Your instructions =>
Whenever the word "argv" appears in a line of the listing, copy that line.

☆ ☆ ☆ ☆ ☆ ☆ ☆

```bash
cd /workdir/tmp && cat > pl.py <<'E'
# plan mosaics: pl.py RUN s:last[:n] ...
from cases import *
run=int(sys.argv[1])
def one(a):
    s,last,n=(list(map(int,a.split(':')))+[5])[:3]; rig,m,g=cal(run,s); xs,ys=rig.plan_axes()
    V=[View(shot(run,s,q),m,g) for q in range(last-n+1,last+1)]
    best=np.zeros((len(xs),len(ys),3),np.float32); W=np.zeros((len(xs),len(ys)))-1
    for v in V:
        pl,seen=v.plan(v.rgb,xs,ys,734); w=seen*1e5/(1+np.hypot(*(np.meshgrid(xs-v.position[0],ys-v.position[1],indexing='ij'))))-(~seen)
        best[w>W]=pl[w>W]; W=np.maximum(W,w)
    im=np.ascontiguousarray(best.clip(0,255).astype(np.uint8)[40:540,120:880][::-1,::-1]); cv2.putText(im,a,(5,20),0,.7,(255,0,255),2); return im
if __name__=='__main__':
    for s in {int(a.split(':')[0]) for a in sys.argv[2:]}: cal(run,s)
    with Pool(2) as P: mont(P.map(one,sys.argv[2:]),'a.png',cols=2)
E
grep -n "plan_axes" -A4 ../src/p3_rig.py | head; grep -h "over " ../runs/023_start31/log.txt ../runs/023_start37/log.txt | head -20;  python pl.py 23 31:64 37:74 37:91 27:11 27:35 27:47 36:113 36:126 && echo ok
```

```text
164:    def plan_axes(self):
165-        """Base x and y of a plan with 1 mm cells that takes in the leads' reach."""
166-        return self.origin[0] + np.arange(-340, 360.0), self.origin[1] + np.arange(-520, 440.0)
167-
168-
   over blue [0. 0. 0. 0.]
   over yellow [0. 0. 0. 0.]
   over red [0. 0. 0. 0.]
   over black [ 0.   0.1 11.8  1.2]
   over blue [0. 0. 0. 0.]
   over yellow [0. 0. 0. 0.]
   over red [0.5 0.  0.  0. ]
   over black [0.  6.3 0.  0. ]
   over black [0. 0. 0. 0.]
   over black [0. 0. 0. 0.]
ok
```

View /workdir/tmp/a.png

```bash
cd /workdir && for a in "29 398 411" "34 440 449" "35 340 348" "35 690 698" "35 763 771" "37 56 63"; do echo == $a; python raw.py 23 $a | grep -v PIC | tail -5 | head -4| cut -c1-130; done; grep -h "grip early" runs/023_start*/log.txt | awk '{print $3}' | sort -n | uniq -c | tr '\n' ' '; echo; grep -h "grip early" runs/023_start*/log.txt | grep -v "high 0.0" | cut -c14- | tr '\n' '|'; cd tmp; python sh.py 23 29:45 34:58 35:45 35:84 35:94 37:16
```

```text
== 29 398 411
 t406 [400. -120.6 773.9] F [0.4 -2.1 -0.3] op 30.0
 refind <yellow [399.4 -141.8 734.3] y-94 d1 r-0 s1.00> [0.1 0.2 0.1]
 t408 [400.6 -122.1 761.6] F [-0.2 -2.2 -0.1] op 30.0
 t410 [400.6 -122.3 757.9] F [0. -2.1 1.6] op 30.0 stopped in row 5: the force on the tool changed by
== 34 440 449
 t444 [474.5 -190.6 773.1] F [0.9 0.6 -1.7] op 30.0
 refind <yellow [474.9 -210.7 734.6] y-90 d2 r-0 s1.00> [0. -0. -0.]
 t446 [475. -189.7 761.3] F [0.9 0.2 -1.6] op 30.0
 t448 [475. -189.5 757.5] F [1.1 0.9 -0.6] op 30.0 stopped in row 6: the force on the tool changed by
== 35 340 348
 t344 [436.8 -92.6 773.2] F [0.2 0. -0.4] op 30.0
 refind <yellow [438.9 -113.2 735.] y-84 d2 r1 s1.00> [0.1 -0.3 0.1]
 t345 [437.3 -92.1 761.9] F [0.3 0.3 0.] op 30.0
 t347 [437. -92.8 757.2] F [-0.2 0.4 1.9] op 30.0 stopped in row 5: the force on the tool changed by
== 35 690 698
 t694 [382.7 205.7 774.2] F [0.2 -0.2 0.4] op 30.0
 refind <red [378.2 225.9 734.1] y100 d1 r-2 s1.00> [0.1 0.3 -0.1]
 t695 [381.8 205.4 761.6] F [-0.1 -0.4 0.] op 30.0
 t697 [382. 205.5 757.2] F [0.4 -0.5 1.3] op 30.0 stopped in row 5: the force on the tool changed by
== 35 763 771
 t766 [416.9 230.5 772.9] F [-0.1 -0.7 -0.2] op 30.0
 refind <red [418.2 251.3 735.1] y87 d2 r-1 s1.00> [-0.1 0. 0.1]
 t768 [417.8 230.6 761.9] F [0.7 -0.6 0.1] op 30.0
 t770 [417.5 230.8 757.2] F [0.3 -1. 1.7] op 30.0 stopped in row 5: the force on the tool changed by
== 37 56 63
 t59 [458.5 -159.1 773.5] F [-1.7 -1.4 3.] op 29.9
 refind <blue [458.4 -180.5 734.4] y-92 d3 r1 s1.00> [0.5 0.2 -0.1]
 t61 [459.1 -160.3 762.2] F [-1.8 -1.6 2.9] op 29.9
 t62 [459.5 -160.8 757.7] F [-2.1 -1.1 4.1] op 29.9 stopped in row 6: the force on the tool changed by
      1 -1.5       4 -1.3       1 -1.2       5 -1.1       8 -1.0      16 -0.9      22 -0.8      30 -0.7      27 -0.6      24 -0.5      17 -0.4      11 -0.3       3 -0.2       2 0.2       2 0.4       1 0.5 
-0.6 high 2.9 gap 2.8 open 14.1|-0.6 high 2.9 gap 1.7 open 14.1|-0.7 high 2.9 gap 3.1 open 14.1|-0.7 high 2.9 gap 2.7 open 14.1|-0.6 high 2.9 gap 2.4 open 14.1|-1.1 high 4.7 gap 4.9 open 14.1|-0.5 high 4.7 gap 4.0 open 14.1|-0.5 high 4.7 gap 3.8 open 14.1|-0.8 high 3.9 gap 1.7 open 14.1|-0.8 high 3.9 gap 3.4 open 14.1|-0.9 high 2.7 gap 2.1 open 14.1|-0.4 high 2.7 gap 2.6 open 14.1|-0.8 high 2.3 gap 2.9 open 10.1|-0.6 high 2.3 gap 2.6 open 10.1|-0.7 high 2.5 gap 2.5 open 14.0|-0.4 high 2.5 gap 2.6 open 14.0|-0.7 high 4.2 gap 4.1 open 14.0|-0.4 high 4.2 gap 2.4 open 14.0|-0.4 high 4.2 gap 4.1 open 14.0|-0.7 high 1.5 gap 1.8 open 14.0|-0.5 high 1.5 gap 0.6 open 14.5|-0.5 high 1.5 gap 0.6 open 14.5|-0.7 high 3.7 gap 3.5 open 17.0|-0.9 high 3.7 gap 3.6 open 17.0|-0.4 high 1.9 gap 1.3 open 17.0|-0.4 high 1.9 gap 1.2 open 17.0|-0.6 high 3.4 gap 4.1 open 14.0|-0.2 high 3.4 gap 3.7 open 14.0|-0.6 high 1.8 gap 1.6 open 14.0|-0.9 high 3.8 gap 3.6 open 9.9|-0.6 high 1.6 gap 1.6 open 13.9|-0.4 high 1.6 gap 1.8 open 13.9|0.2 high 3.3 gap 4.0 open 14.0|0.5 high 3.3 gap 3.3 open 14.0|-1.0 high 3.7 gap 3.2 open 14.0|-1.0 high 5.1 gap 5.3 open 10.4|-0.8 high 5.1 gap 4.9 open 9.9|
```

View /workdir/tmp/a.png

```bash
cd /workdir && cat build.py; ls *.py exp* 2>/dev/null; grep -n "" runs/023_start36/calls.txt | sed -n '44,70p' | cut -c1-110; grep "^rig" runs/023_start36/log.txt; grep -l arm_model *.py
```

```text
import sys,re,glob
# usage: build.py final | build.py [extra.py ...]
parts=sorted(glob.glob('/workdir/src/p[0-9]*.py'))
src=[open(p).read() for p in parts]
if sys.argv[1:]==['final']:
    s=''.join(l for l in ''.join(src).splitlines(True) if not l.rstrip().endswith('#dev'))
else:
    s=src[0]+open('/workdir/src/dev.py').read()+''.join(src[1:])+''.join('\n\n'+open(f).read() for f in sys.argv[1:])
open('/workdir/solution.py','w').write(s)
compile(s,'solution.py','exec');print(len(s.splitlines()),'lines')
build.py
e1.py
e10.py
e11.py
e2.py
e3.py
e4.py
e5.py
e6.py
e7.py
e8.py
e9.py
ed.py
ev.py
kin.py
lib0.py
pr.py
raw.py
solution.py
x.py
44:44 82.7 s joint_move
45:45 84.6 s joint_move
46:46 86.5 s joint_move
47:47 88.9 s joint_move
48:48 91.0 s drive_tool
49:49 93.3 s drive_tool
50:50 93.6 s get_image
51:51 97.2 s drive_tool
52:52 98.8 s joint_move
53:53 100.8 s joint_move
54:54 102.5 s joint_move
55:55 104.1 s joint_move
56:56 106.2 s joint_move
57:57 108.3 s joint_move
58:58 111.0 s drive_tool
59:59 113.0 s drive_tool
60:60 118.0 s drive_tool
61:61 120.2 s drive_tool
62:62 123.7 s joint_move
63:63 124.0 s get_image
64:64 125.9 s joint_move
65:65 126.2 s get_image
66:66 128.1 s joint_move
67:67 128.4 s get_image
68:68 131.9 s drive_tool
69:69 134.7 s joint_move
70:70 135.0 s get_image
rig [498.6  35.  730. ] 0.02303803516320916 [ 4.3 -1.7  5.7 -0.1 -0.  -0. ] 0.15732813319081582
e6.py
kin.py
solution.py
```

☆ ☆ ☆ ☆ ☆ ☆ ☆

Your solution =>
run=int(sys.argv[1])
    for s in {int(a.split(':')[0]) for a in sys.argv[2:]}: cal(run,s)
    with Pool(2) as P: mont(P.map(one,sys.argv[2:]),'a.png',cols=2)
if sys.argv[1:]==['final']:
    s=src[0]+open('/workdir/src/dev.py').read()+''.join(src[1:])+''.join('\n\n'+open(f).read() for f in sys.argv[1:])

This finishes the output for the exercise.